E quando não a fazem, automatizam o que não devia existir, medem o que não importa, e ficam cada vez mais ocupadas — e cada vez menos produtivas.
O Raul Ribeiro é consultor de Qualidade e Lean para empresários de serviços. Falou connosco da China, com uma VPN a fazer o que podia. Este é o 9.º e último episódio da primeira parte da 3.ª temporada. Voltamos em outubro.
Preso na roda dos ratos
O Raul trabalhava por turnos em energias renováveis. E em paralelo tinha uma agência de viagens. As horas de sono eram a variável de ajuste — a única coisa que sobrava para cortar quando o tempo não chegava.

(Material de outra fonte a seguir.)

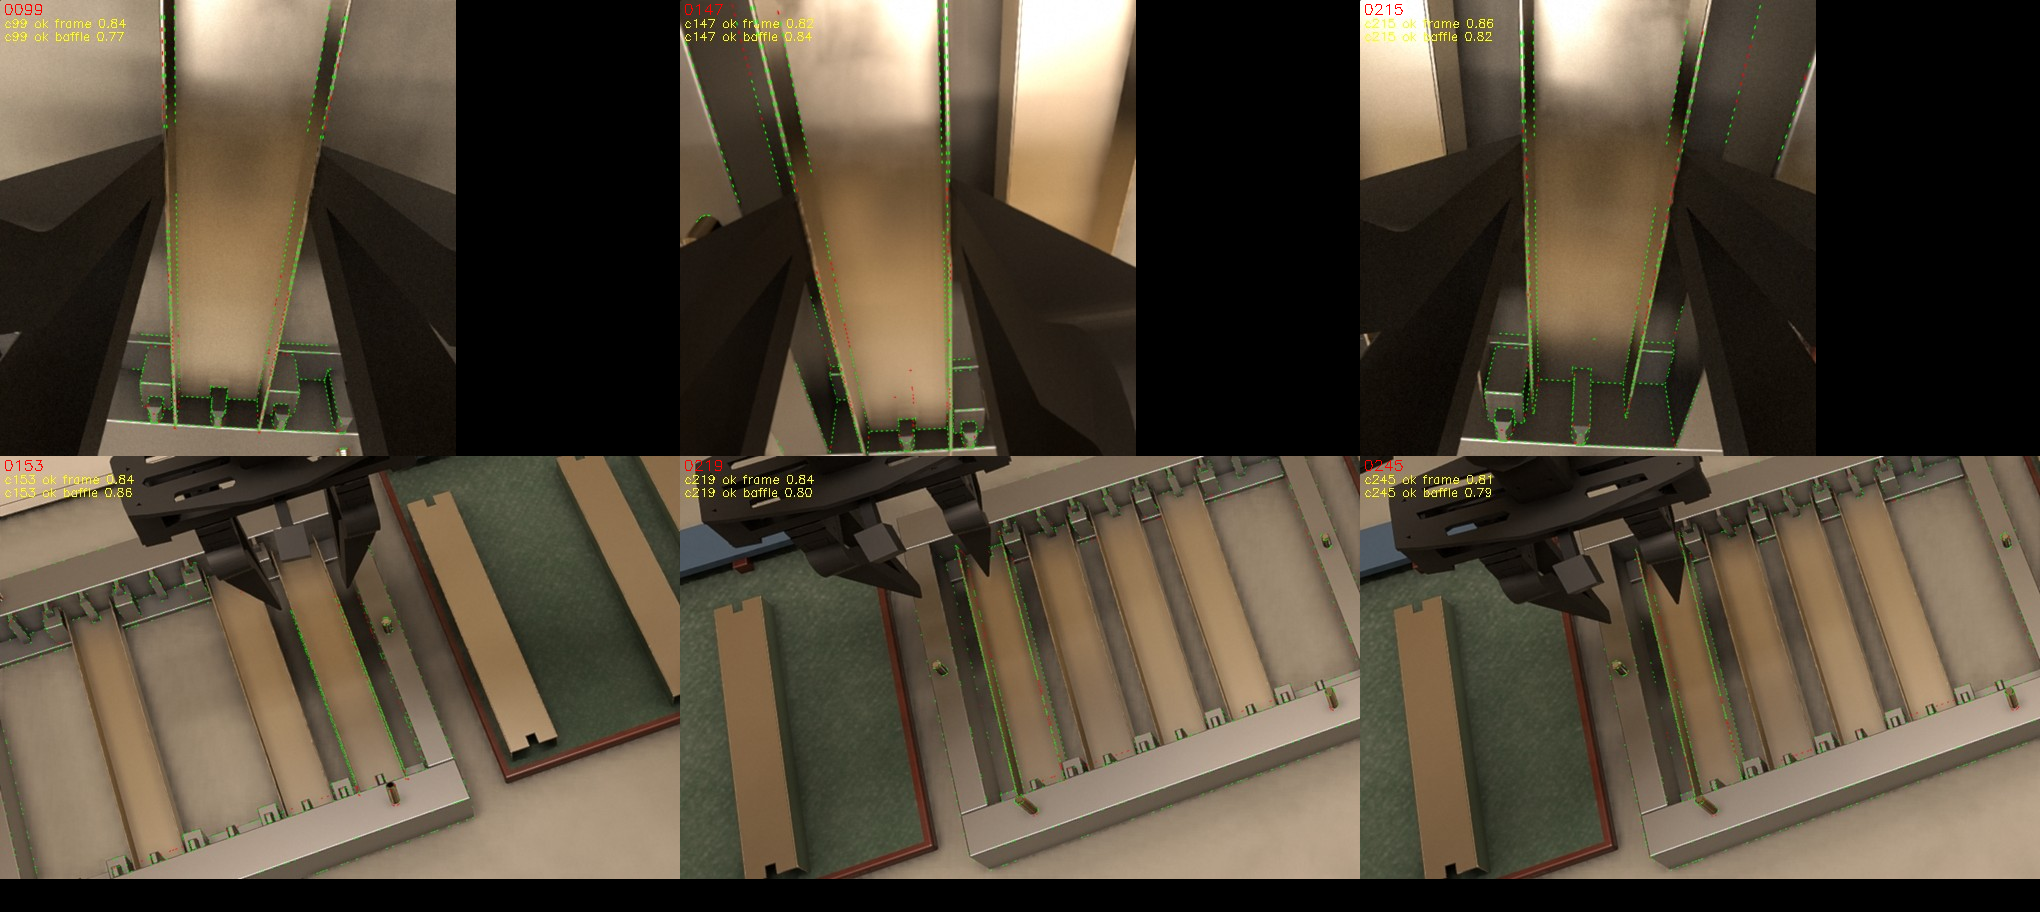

“Cheguei a uma névoa mental em que não conseguia fazer nada. Por mais horas que aplicasse dos dois lados, nunca era fenomenal. Estava na roda dos ratos, apenas a tentar respirar.”
Foi nesse momento que encontrou o Lean. Não num livro de desenvolvimento pessoal — numa necessidade real de sobreviver ao dia a dia. E fez o que faz sempre com o que aprende: mergulhou, aplicou, e mediu o tempo entre a aprendizagem e a prática.
“A diferença entre aprender e aplicar — se eu conseguir diminuir esse espaço, estou a evoluir muito rápido.”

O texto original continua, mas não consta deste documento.